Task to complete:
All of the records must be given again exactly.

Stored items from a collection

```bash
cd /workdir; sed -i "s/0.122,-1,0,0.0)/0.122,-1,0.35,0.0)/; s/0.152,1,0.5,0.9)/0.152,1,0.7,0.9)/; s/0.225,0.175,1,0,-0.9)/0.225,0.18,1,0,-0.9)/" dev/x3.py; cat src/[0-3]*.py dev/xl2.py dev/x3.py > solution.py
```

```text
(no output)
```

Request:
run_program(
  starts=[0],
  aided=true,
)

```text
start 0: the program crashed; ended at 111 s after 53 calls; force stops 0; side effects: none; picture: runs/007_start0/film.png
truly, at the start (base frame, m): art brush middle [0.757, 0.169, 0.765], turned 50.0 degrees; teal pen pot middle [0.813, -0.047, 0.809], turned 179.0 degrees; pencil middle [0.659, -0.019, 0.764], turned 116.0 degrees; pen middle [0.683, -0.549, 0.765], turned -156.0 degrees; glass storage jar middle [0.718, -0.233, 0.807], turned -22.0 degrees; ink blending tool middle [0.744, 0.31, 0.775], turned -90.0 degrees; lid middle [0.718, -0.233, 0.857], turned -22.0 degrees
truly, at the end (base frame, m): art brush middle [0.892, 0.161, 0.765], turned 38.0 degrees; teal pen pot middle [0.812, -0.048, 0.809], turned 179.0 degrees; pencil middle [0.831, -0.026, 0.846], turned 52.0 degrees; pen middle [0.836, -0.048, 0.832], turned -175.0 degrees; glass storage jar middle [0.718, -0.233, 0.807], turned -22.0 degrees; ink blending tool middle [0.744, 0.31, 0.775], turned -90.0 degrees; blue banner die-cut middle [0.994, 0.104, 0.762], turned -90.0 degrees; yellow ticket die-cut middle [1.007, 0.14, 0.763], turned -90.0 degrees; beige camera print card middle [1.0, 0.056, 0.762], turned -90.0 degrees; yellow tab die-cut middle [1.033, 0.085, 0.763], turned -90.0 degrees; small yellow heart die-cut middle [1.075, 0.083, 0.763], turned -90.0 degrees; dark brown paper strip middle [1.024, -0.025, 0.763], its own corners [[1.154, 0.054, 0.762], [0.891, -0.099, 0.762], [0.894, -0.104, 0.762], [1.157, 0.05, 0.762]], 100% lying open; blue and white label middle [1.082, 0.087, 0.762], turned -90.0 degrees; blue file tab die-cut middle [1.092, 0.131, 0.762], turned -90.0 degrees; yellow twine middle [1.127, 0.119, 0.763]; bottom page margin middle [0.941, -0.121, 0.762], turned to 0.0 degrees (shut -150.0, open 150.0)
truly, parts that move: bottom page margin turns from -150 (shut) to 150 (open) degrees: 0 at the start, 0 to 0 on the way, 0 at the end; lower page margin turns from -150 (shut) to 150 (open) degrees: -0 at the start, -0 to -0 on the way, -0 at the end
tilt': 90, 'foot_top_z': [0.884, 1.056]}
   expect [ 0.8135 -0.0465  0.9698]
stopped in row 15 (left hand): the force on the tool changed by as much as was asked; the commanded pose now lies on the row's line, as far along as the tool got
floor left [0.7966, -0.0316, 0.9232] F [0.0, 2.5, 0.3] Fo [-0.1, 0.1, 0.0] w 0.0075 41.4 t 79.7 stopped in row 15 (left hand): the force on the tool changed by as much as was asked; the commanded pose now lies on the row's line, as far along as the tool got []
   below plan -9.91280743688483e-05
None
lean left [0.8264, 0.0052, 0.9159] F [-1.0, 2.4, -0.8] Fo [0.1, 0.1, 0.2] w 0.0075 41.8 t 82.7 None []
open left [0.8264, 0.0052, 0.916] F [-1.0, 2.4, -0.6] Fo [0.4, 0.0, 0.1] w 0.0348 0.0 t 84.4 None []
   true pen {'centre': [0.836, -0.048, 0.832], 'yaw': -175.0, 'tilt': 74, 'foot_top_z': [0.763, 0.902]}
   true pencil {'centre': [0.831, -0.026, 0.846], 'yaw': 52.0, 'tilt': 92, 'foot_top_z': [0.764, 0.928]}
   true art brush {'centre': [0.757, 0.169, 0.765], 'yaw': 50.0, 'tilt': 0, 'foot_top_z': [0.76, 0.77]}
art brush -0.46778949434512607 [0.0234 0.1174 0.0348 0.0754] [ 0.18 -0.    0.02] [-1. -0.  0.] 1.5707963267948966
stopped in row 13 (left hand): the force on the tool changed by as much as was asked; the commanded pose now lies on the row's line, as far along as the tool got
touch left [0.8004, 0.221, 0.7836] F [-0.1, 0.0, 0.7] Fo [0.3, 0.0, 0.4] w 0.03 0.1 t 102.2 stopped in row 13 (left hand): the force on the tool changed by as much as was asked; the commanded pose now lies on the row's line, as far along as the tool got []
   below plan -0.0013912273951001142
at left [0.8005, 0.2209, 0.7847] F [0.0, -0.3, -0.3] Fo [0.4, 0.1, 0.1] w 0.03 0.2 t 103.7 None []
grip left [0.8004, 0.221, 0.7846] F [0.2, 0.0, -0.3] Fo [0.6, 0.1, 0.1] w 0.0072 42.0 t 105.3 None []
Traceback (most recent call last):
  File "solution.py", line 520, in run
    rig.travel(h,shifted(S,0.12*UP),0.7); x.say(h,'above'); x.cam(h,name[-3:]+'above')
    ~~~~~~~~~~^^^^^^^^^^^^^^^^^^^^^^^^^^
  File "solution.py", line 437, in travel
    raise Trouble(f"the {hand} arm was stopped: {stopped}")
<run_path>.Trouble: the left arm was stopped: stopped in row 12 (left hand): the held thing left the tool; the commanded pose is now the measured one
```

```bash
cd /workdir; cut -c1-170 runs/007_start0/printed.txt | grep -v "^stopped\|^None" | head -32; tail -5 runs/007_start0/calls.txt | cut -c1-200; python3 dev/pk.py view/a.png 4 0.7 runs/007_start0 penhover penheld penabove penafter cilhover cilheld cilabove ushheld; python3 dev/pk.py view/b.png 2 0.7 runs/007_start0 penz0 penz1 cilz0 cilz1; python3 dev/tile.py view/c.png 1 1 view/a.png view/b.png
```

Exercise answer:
```bash
cd /workdir; sed -i "s/0.122,-1,0,0.0)/0.122,-1,0.35,0.0)/; s/0.152,1,0.5,0.9)/0.152,1,0.7,0.9)/; s/0.225,0.175,1,0,-0.9)/0.225,0.18,1,0,-0.9)/" dev/x3.py; cat src/[0-3]*.py dev/xl2.py dev/x3.py > solution.py
```

```text
(no output)
```

Request:
run_program(
  starts=[0],
  aided=true,
)

```text
start 0: the program crashed; ended at 111 s after 53 calls; force stops 0; side effects: none; picture: runs/007_start0/film.png
truly, at the start (base frame, m): art brush middle [0.757, 0.169, 0.765], turned 50.0 degrees; teal pen pot middle [0.813, -0.047, 0.809], turned 179.0 degrees; pencil middle [0.659, -0.019, 0.764], turned 116.0 degrees; pen middle [0.683, -0.549, 0.765], turned -156.0 degrees; glass storage jar middle [0.718, -0.233, 0.807], turned -22.0 degrees; ink blending tool middle [0.744, 0.31, 0.775], turned -90.0 degrees; lid middle [0.718, -0.233, 0.857], turned -22.0 degrees
truly, at the end (base frame, m): art brush middle [0.892, 0.161, 0.765], turned 38.0 degrees; teal pen pot middle [0.812, -0.048, 0.809], turned 179.0 degrees; pencil middle [0.831, -0.026, 0.846], turned 52.0 degrees; pen middle [0.836, -0.048, 0.832], turned -175.0 degrees; glass storage jar middle [0.718, -0.233, 0.807], turned -22.0 degrees; ink blending tool middle [0.744, 0.31, 0.775], turned -90.0 degrees; blue banner die-cut middle [0.994, 0.104, 0.762], turned -90.0 degrees; yellow ticket die-cut middle [1.007, 0.14, 0.763], turned -90.0 degrees; beige camera print card middle [1.0, 0.056, 0.762], turned -90.0 degrees; yellow tab die-cut middle [1.033, 0.085, 0.763], turned -90.0 degrees; small yellow heart die-cut middle [1.075, 0.083, 0.763], turned -90.0 degrees; dark brown paper strip middle [1.024, -0.025, 0.763], its own corners [[1.154, 0.054, 0.762], [0.891, -0.099, 0.762], [0.894, -0.104, 0.762], [1.157, 0.05, 0.762]], 100% lying open; blue and white label middle [1.082, 0.087, 0.762], turned -90.0 degrees; blue file tab die-cut middle [1.092, 0.131, 0.762], turned -90.0 degrees; yellow twine middle [1.127, 0.119, 0.763]; bottom page margin middle [0.941, -0.121, 0.762], turned to 0.0 degrees (shut -150.0, open 150.0)
truly, parts that move: bottom page margin turns from -150 (shut) to 150 (open) degrees: 0 at the start, 0 to 0 on the way, 0 at the end; lower page margin turns from -150 (shut) to 150 (open) degrees: -0 at the start, -0 to -0 on the way, -0 at the end
tilt': 90, 'foot_top_z': [0.884, 1.056]}
   expect [ 0.8135 -0.0465  0.9698]
stopped in row 15 (left hand): the force on the tool changed by as much as was asked; the commanded pose now lies on the row's line, as far along as the tool got
floor left [0.7966, -0.0316, 0.9232] F [0.0, 2.5, 0.3] Fo [-0.1, 0.1, 0.0] w 0.0075 41.4 t 79.7 stopped in row 15 (left hand): the force on the tool changed by as much as was asked; the commanded pose now lies on the row's line, as far along as the tool got []
   below plan -9.91280743688483e-05
None
lean left [0.8264, 0.0052, 0.9159] F [-1.0, 2.4, -0.8] Fo [0.1, 0.1, 0.2] w 0.0075 41.8 t 82.7 None []
open left [0.8264, 0.0052, 0.916] F [-1.0, 2.4, -0.6] Fo [0.4, 0.0, 0.1] w 0.0348 0.0 t 84.4 None []
   true pen {'centre': [0.836, -0.048, 0.832], 'yaw': -175.0, 'tilt': 74, 'foot_top_z': [0.763, 0.902]}
   true pencil {'centre': [0.831, -0.026, 0.846], 'yaw': 52.0, 'tilt': 92, 'foot_top_z': [0.764, 0.928]}
   true art brush {'centre': [0.757, 0.169, 0.765], 'yaw': 50.0, 'tilt': 0, 'foot_top_z': [0.76, 0.77]}
art brush -0.46778949434512607 [0.0234 0.1174 0.0348 0.0754] [ 0.18 -0.    0.02] [-1. -0.  0.] 1.5707963267948966
stopped in row 13 (left hand): the force on the tool changed by as much as was asked; the commanded pose now lies on the row's line, as far along as the tool got
touch left [0.8004, 0.221, 0.7836] F [-0.1, 0.0, 0.7] Fo [0.3, 0.0, 0.4] w 0.03 0.1 t 102.2 stopped in row 13 (left hand): the force on the tool changed by as much as was asked; the commanded pose now lies on the row's line, as far along as the tool got []
   below plan -0.0013912273951001142
at left [0.8005, 0.2209, 0.7847] F [0.0, -0.3, -0.3] Fo [0.4, 0.1, 0.1] w 0.03 0.2 t 103.7 None []
grip left [0.8004, 0.221, 0.7846] F [0.2, 0.0, -0.3] Fo [0.6, 0.1, 0.1] w 0.0072 42.0 t 105.3 None []
Traceback (most recent call last):
  File "solution.py", line 520, in run
    rig.travel(h,shifted(S,0.12*UP),0.7); x.say(h,'above'); x.cam(h,name[-3:]+'above')
    ~~~~~~~~~~^^^^^^^^^^^^^^^^^^^^^^^^^^
  File "solution.py", line 437, in travel
    raise Trouble(f"the {hand} arm was stopped: {stopped}")
<run_path>.Trouble: the left arm was stopped: stopped in row 12 (left hand): the held thing left the tool; the commanded pose is now the measured one
```

```bash
cd /workdir; cut -c1-170 runs/007_start0/printed.txt | grep -v "^stopped\|^None" | head -32; tail -5 runs/007_start0/calls.txt | cut -c1-200; python3 dev/pk.py view/a.png 4 0.7 runs/007_start0 penhover penheld penabove penafter cilhover cilheld cilabove ushheld; python3 dev/pk.py view/b.png 2 0.7 runs/007_start0 penz0 penz1 cilz0 cilz1; python3 dev/tile.py view/c.png 1 1 view/a.png view/b.png
```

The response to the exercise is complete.